'Try them in open court': Iranian journalists launch new campaign

'Try them in open court': Iranian journalists launch new campaign
3 min read
02 June, 2023
Iranian journalists launched a campaign demanding that the judiciary handle cases of journalists arrested in relation to last year's protests in open courts.
Demonstration by the Iranian Women's Life Freedom Collective in front of the Embassy of the Islamic Republic of Iran to protest the death sentences of political prisoners on 24 May 2023 in Rome, Italy. [Getty]

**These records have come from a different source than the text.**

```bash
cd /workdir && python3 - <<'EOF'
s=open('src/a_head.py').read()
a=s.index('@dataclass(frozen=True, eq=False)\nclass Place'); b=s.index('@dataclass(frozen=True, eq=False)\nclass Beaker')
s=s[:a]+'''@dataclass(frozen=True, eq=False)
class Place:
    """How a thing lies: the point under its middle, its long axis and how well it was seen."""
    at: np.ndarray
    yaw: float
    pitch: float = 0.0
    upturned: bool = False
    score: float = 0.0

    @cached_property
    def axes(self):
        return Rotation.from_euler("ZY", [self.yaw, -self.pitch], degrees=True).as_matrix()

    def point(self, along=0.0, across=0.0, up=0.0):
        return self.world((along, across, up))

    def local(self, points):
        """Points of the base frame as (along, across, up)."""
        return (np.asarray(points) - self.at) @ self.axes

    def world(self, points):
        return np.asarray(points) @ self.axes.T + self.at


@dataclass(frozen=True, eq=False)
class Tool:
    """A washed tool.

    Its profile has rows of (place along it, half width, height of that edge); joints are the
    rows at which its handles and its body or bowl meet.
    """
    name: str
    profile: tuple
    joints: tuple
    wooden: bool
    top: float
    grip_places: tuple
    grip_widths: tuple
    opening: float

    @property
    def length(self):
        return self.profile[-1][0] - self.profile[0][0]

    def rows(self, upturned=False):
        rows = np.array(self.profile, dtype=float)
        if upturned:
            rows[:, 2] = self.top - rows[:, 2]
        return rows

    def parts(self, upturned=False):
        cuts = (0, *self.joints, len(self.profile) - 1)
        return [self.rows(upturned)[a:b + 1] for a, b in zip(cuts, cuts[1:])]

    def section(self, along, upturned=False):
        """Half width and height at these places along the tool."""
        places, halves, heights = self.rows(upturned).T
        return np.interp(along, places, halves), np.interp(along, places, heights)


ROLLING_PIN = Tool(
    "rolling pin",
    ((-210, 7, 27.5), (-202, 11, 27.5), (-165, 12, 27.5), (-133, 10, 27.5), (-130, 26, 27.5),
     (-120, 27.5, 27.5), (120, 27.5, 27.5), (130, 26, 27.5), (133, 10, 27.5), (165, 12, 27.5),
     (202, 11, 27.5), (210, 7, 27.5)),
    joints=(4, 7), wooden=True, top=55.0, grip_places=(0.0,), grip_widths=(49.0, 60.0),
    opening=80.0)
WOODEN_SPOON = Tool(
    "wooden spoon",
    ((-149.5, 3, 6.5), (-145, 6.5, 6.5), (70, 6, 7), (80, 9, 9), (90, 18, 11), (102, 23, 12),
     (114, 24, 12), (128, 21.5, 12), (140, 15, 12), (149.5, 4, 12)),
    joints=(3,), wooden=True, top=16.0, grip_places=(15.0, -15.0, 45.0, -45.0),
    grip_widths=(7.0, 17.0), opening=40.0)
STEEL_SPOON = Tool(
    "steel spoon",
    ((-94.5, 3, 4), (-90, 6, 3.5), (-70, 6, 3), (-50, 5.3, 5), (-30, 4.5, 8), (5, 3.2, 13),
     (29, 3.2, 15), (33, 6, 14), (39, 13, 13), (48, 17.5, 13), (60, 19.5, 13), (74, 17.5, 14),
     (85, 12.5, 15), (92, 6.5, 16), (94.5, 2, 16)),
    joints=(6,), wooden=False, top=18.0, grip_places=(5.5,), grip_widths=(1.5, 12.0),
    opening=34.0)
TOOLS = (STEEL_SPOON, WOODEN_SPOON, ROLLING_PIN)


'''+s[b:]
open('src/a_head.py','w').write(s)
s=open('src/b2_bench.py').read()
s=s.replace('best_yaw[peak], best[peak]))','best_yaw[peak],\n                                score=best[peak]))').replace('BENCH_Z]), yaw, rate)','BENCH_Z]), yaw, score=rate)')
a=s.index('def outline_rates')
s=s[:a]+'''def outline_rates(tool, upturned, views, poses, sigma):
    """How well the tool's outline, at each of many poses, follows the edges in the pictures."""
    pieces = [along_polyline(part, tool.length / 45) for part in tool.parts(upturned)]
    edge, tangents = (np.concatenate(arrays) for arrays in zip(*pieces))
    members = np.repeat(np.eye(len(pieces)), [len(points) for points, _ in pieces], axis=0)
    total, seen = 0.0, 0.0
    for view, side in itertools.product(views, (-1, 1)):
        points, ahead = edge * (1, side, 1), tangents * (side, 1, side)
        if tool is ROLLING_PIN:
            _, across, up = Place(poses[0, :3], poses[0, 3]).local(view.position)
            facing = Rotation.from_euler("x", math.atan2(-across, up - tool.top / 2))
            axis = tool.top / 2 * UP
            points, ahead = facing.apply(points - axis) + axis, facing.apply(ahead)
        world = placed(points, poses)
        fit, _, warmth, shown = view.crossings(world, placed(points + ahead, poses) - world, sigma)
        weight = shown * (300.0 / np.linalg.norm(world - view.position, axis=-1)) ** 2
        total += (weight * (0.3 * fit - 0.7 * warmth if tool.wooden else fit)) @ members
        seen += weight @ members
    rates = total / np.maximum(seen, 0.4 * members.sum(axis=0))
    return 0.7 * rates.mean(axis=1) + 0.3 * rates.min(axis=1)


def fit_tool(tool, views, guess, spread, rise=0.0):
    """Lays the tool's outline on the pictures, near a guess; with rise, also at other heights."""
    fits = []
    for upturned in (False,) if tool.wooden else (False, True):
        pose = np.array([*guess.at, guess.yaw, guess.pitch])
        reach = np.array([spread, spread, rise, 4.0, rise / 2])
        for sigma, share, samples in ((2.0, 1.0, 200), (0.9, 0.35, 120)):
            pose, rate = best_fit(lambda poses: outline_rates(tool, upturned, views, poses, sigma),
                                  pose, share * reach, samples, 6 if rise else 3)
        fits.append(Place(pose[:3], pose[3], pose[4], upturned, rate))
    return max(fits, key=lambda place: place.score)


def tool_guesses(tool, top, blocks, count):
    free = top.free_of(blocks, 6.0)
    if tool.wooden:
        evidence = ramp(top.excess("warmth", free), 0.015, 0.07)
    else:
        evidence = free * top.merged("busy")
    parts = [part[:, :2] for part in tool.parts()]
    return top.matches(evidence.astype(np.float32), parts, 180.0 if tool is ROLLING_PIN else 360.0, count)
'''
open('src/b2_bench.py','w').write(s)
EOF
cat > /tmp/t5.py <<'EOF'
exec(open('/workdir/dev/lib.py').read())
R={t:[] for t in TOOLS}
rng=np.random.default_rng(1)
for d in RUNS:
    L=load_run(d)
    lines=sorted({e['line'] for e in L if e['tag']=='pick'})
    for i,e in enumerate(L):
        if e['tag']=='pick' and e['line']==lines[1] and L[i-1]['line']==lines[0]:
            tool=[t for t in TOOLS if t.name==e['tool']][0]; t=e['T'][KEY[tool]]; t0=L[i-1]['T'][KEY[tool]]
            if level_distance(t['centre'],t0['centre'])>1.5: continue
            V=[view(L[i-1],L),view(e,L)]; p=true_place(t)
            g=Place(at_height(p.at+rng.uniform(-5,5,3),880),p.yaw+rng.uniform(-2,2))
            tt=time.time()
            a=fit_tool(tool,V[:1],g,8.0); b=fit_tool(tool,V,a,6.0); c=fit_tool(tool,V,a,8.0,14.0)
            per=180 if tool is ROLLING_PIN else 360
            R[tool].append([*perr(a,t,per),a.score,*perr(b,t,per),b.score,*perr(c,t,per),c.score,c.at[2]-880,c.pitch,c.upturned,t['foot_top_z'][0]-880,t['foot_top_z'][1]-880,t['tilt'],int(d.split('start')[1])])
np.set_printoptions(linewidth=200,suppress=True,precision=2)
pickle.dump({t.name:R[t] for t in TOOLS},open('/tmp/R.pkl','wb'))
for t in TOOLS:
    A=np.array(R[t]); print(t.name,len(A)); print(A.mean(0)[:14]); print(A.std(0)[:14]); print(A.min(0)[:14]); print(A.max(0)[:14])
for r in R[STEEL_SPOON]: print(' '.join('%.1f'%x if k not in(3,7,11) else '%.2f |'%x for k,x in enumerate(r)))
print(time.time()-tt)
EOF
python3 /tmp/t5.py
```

Immediately after the judiciary system announced that on 29 and 30 May two journalists would be tried in a branch of the Islamic Revolutionary Courts, several Iranian journalists launched a campaign demanding that their colleagues be tried in open courts.

On 23 May, judiciary spokesperson Masoud Setayeshi in a news conference announced that Elahe Mohammadi and Niloofar Hamedi would be tried on 29 and 30 May, respectively, both accused of charges related to "espionage" and "collaborating with the enemy countries".

Last September, the two journalists were arrested by Iran's intelligence service for articles they wrote in regards to the death of Mahsa Amini in Islamic morality police custody and her burial in the northwestern city of Saqez.

Amini's death sparked nationwide anti-establishment demonstrations to which the security forces responded by arresting over 100 journalists and shooting dead more than 500 protestors.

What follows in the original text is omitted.